NLRB sides with gig economy firms as worker classification landscape evolves

published in HR Daily Advisor | January 30, 2019

On January 25, 2019, the National Labor Relations Board issued a decision in the SuperShuttle DFW, Inc. case that was seen as welcome news for many businesses that rely on independent contractors.  In finding that SuperShuttle franchisees are independent contractors – not statutory employees – due in large part because they enjoy significant entrepreneurial opportunity for economic gain as well as “nearly unfettered control” over their work, the NLRB re-affirmed its pre-2014 position that a common-law agency test be used to determine whether workers should be classified as employees or independent contractors.

In an article for HR Daily Advisor, labor and employment attorney Phil Bruce advised employers to proceed with caution before classifying any of its workers as independent contractors, as the decision affects many areas of law.
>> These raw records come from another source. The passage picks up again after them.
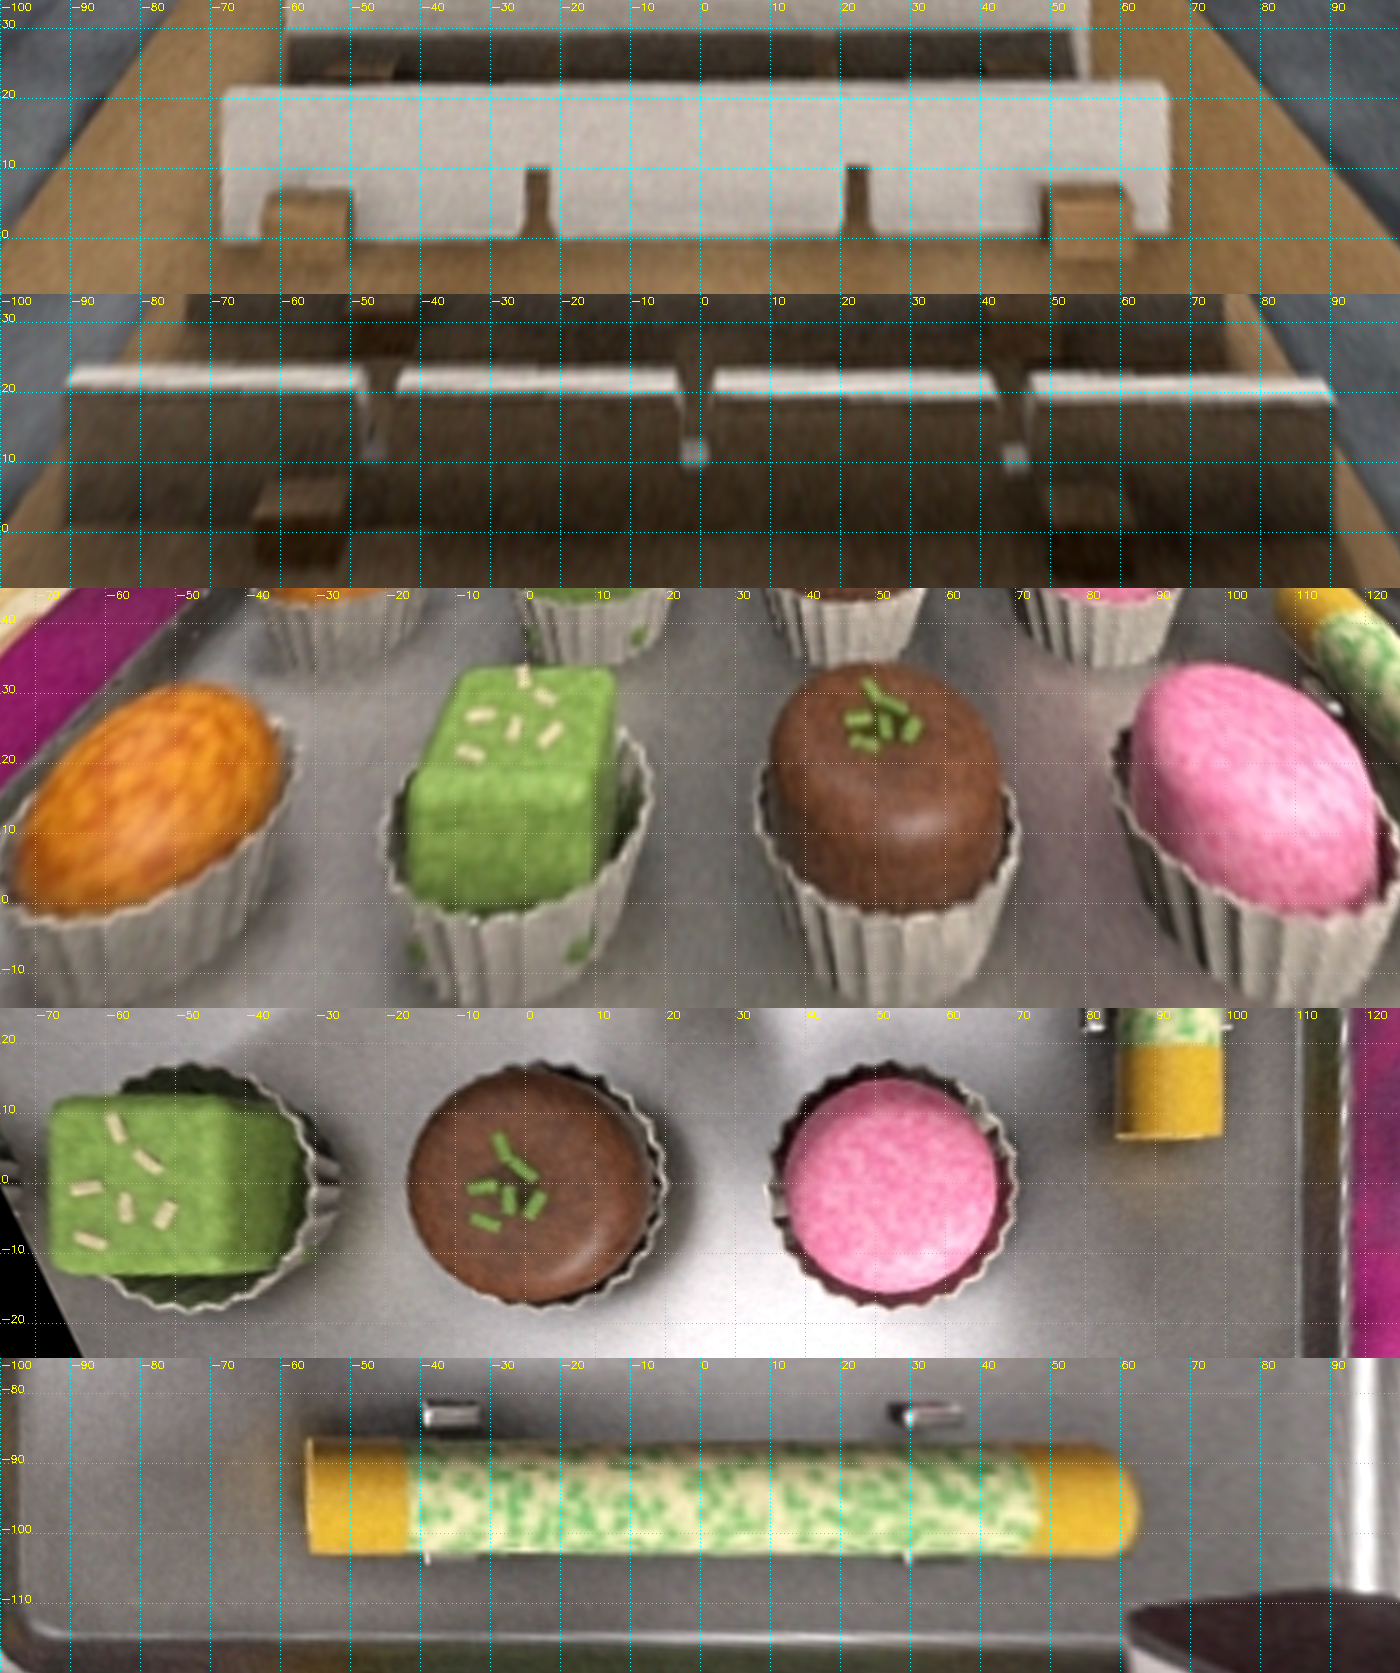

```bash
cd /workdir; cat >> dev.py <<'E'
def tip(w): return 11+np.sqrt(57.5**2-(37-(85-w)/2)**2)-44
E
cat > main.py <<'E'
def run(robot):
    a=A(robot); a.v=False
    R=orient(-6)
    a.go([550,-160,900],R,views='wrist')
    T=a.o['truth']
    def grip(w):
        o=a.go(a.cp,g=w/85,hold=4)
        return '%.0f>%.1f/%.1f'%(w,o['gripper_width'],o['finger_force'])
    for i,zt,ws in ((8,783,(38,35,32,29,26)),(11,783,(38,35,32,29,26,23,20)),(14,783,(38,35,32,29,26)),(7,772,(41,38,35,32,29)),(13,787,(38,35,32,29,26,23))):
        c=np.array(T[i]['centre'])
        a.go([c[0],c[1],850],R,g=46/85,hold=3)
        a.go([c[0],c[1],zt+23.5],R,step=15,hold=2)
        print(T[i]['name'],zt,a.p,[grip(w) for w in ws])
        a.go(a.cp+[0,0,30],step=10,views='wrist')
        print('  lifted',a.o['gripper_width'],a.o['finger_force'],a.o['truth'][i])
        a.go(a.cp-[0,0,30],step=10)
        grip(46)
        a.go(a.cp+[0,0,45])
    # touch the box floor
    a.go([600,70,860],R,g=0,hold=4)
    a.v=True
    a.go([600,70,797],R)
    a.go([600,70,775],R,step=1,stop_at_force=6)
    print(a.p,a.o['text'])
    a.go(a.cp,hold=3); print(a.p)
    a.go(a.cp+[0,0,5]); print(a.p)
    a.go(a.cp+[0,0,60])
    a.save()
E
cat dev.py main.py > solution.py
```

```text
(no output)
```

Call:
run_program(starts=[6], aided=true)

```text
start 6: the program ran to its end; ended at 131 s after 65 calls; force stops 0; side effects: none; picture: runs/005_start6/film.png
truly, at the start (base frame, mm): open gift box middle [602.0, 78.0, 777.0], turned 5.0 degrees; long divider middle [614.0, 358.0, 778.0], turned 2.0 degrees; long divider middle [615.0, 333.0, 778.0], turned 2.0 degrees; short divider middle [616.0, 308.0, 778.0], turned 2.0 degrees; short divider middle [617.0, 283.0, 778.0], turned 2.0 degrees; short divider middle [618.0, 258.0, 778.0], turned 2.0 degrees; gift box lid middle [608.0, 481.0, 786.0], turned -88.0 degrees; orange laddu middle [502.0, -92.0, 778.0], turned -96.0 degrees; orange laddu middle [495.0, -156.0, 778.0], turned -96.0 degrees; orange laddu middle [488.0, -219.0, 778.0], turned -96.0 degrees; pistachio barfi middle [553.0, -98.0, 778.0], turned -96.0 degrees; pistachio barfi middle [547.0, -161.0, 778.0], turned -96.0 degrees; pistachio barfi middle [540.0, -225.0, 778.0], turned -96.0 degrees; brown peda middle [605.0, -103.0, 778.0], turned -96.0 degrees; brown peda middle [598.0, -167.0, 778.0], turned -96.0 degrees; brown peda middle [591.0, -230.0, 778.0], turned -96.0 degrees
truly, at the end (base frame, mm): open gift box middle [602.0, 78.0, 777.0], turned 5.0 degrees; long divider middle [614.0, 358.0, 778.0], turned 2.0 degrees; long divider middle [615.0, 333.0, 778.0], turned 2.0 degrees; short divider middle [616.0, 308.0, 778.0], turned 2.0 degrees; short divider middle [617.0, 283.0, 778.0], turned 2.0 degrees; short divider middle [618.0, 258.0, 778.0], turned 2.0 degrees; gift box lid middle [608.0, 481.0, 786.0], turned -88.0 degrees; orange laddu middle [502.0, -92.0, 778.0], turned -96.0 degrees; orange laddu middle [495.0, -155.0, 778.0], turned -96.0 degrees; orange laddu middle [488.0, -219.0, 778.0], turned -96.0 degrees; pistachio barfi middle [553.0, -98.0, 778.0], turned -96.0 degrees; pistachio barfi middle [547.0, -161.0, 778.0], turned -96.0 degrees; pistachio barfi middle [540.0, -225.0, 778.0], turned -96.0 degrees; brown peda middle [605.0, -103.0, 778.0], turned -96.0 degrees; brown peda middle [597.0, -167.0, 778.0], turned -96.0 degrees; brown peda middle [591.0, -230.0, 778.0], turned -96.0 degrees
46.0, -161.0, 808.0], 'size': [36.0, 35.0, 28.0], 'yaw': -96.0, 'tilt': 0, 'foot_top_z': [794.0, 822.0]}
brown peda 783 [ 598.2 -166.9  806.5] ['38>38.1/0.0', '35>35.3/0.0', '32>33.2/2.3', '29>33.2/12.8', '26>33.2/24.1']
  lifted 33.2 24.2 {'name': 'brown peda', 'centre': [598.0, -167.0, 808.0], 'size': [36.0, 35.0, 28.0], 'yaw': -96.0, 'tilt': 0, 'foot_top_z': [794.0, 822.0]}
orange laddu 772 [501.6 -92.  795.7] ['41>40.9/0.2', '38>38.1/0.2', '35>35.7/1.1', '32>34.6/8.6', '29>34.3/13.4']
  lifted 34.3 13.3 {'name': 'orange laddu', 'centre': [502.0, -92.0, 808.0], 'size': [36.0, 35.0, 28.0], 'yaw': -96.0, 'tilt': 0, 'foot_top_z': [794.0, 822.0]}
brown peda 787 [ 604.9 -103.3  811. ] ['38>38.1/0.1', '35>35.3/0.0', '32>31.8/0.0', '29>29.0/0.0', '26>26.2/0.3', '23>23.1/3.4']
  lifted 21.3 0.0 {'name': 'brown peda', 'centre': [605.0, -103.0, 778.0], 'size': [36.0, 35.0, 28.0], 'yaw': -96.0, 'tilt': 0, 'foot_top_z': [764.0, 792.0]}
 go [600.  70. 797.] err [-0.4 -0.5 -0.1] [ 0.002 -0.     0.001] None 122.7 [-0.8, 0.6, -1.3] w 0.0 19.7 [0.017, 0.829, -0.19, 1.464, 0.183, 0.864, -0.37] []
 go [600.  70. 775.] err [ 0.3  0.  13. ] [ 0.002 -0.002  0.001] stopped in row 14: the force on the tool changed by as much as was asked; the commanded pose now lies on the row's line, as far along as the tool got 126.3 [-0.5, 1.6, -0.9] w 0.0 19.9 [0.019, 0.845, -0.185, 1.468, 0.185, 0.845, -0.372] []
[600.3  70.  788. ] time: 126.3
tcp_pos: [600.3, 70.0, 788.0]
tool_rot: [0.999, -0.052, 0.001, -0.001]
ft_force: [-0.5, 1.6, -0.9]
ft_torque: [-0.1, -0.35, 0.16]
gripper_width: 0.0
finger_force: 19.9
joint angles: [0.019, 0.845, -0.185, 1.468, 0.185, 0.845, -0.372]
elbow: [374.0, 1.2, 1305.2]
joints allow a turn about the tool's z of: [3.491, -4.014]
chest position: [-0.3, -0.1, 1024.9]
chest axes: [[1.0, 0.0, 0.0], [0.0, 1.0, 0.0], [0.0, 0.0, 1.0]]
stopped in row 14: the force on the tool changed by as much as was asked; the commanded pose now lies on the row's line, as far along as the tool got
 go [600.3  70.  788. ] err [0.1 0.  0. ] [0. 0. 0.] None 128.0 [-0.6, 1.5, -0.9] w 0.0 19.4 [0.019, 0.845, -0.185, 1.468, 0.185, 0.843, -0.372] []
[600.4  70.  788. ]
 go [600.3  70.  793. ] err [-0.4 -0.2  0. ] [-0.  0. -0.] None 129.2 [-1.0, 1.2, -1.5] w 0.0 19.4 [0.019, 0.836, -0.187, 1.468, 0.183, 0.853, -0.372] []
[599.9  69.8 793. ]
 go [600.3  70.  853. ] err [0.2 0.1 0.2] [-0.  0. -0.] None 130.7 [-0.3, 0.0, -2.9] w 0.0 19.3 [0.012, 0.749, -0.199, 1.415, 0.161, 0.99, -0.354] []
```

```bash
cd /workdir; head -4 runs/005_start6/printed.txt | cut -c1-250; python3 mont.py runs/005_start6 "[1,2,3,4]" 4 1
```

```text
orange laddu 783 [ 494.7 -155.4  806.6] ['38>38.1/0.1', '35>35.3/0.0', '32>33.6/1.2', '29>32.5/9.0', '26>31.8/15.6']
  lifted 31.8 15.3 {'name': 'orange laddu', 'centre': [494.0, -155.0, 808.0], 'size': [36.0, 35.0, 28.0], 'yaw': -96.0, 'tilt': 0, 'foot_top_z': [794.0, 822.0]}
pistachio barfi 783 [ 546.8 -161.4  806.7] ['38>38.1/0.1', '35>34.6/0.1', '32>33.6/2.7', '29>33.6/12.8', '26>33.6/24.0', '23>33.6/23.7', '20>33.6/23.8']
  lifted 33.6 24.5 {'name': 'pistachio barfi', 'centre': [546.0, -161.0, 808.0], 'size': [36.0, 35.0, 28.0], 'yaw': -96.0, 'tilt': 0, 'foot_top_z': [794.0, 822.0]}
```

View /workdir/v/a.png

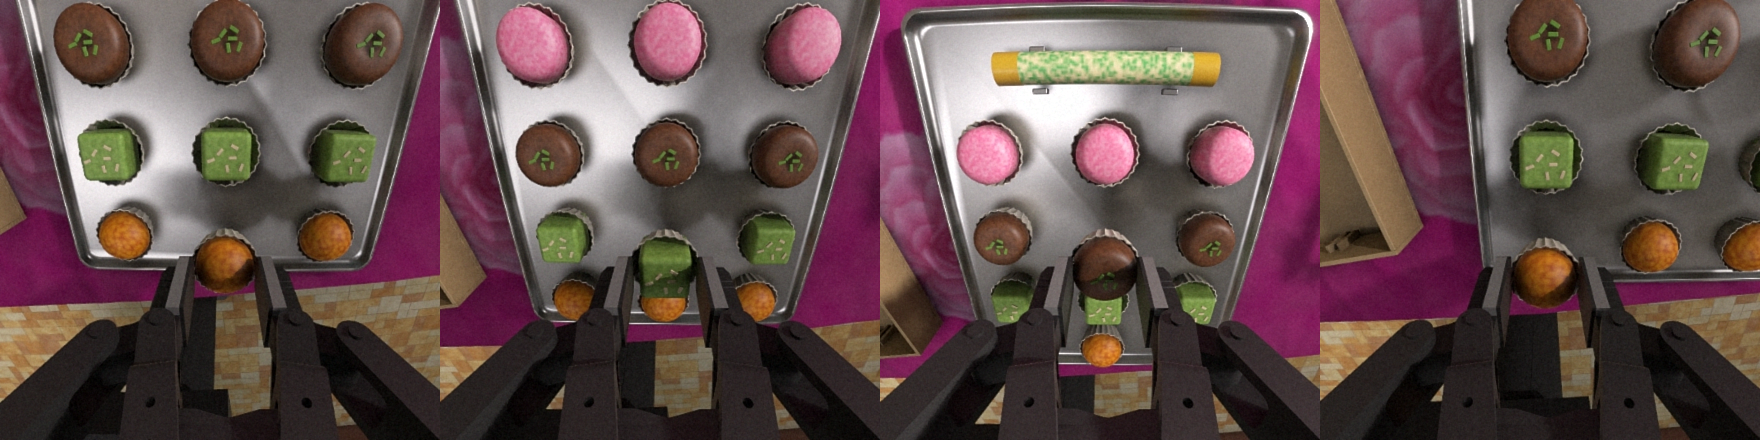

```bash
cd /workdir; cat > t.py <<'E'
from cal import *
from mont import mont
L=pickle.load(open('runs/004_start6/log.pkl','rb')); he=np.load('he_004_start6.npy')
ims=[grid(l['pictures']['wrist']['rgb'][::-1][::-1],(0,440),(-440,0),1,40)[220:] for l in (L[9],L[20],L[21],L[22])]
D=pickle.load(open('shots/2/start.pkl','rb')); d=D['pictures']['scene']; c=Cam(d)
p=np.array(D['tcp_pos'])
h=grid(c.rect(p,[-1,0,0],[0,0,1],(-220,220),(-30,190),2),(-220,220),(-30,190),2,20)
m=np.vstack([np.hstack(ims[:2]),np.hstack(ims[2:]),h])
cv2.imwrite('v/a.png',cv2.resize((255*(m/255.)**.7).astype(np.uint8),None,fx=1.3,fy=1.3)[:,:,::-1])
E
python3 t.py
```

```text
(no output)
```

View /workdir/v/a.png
“The classification of a worker can create issues with wage and hour laws, unemployment, workers’ compensation, antidiscrimination law, employee benefits, and more,” Bruce says. “The SuperShuttle decision provides some helpful guidance to companies wanting to use independent contractors, but it only touches a sliver of what organizations should be concerned about.

“For example, a company could potentially prevail with the NLRB based on the SuperShuttle decision and be hit with—and possibly lose—a collective action case under the Fair Labor Standards Act the next day,” Bruce says. “Because the standards of the independent contractor tests vary from law to law, it’s possible that workers meet the standard under one test and not another. In short, look at the whole picture.”